Çevresindeki kadınlarla birlikte yufka ve makarna yaptıklarını ifade eden Acar,

'Caminin kapısında sattık. Hemen kazanılan parayı dernek başkanına verdik. Dedik ki sen bu parayla aşurelik malzeme al gel. Biz pişirir kavanozlara koyar sana veririz. Caminin kapısında satarsın. Caminin ihtiyaçlarına katkı olur. Sonra Karasu'ya telefon ediyorum, lahana gönderiyorlar bana. Ben lahanaların bir kısmını arkadaşın kapısına bırakıyorum. 'Sana gelenlere sat bunları.' diyorum. Caminin kapısına bırakıyorum, 'Hocam bunlar satılık cemaate söyle' diyorum. Ha, olmadı mı? Baktım ki lahanalar sararacak, bozulacak, tadı kaçacak. O zaman ne yapayım? Koyarsın el arabasına onları, kapı kapı gezersin, satarsın, parasını toplarsın. Ben bunu niye yapıyorum? İbrahim Ethem ne yapmıştı, dağdan odun toplayıp, şehrin en kalabalık yerinde satarak dergaha katkı vermişti. Onlar bizim önderlerimiz.' ifadelerini kullandı.

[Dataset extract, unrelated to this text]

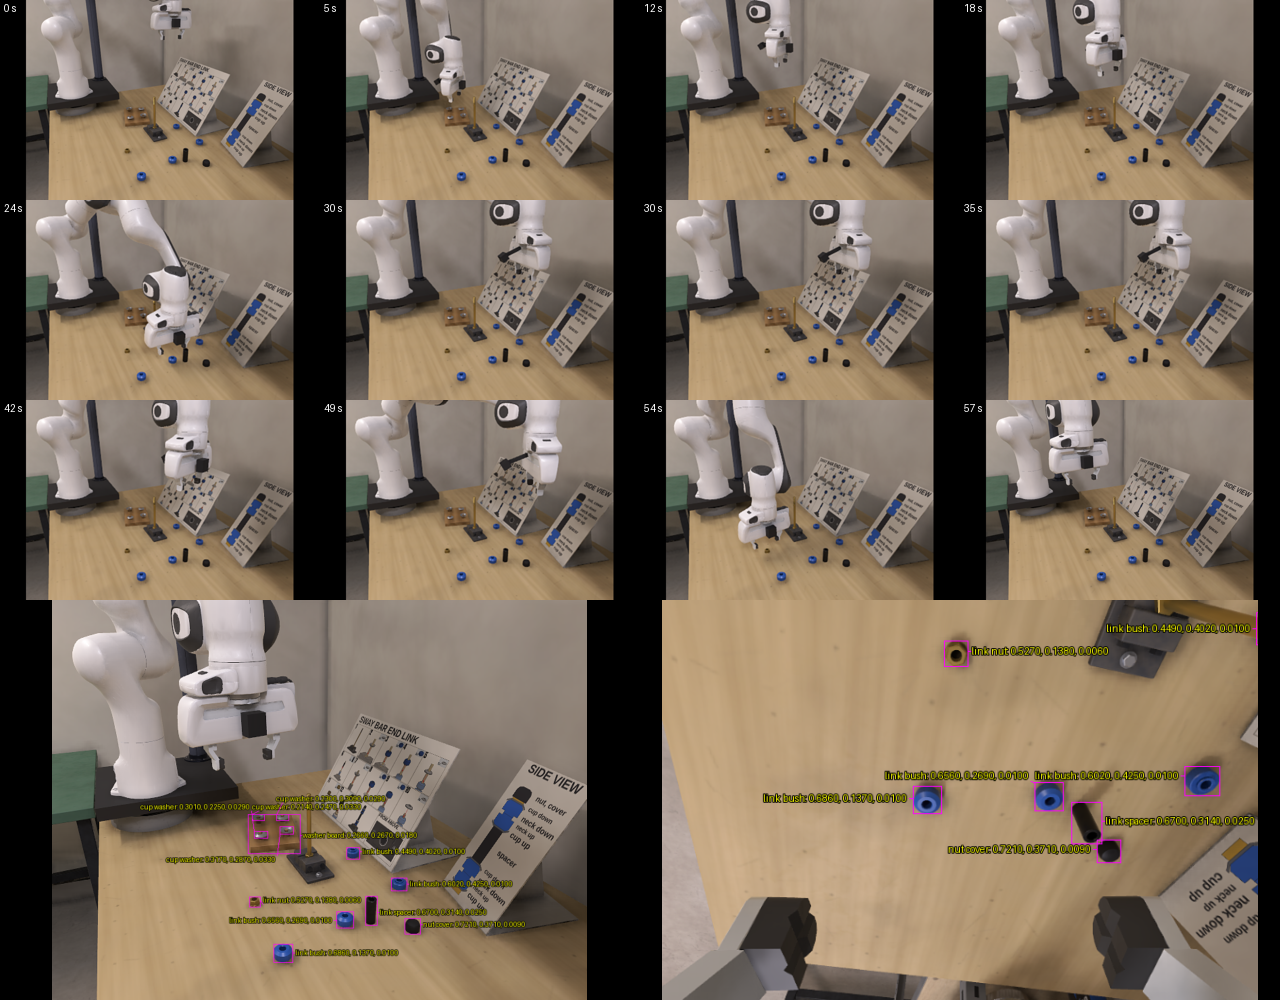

'Dinlenmek cennette inşallah'

Halime Acar, İHH'nın çalışmalarına da değinerek, 'Yapılanları izleyince diyorum ki, iyi ki İHH var. Çok seviniyorum. Çok güzel çalışmalar yapıyorlar. Rabbim, İHH'nın kuruluşuna ve devam etmesine kimin katkısı varsa dünyadaysa sağlık, sıhhat ve afiyet versin. Dünyasını değiştirdiyse, Rabbim cennette makamını yüksek eylesin inşaallahü'r-rahman. Dinlenmeye yer arıyoruz. Halbuki dinlenmek cennette inşallah. En güzeli o. Ne ararsın boşuna?' şeklinde konuştu.